Every family has a legend, a story they share to liven up parties and impress the in-laws. The story, in the Pantazis family’s case, was a prophecy passed down from antiquity: one day, a seventh daughter would have a seventh daughter of her own, and that little girl would grow up to be the woman who watched the stars die twice. The original meaning of this prediction, if it had ever been clear, was lost to time. The prevailing theory, though, was that the seventh daughter of a seventh daughter would be immortal.
Imagine that: immortality. You can’t. It’s humanly impossible. We can imagine living a particularly long time—decades, centuries, maybe even an eon or two—but to be truly immortal, to wake and wake and wake without ending, past the time when all the stars have long since fallen? That’s inconceivable.
But the idea of immortality, the drive toward it, is part of the human experience.

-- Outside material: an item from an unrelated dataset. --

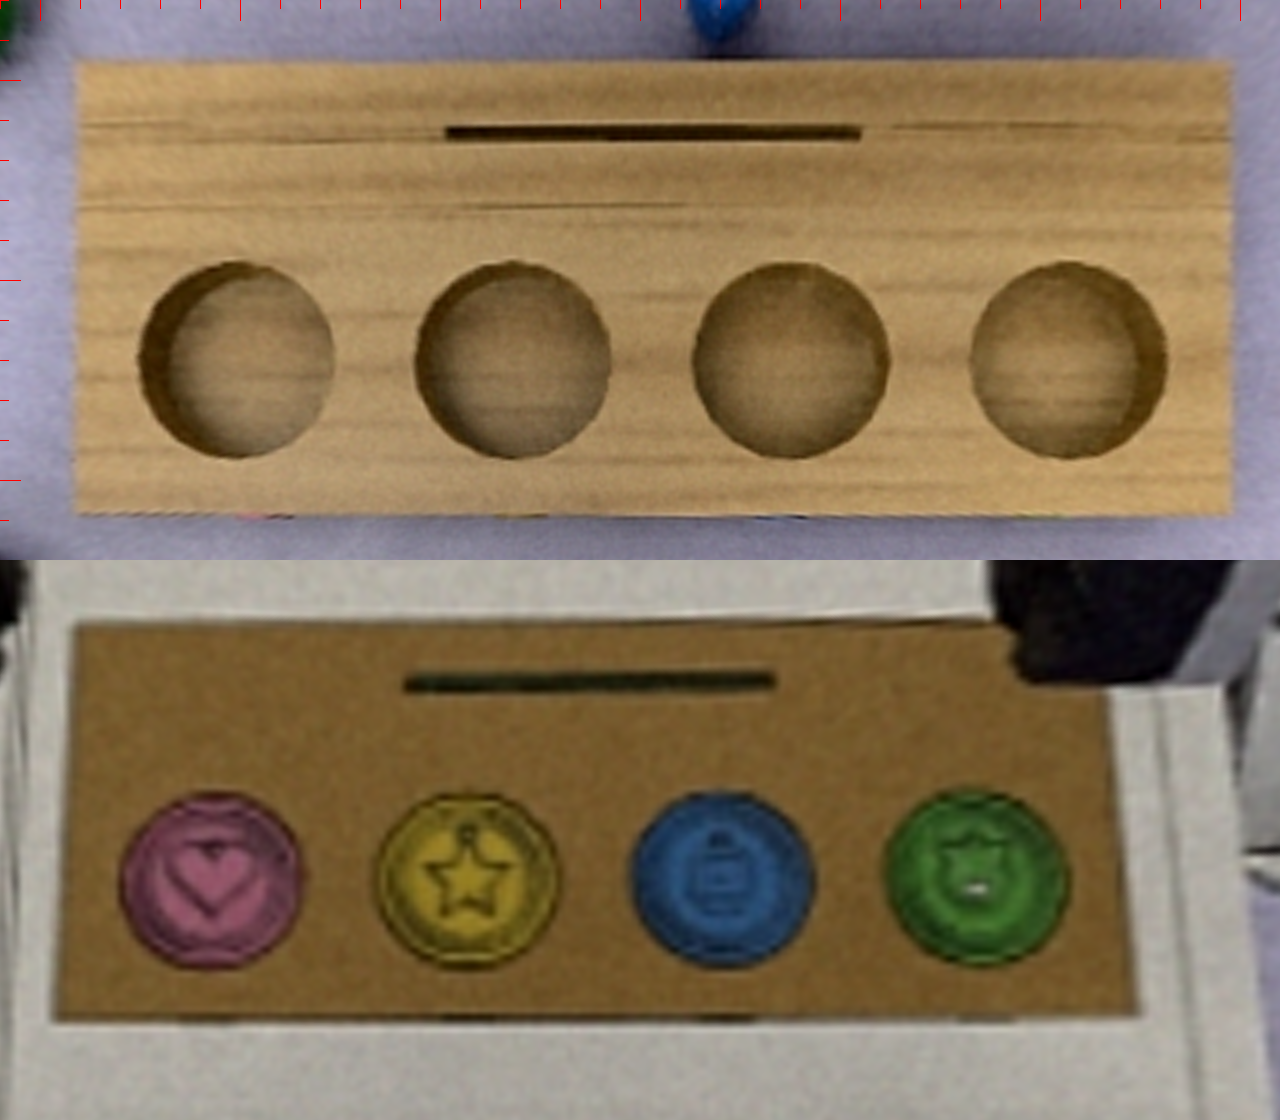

When someone tells you that your blood, your bone and grit and stardust, has the chance to live past the end of forever? You either latch onto that, or you run screaming from it.
The Pantazis family sunk their teeth into the teat of that prophecy and held on until it had been sucked down to a dry and dusty legend. They produced seventh daughters upon seventh daughters upon seventh daughters, but never enough in a row or in the right order. Something was always just a little off, but that’s the way it always goes with kismet.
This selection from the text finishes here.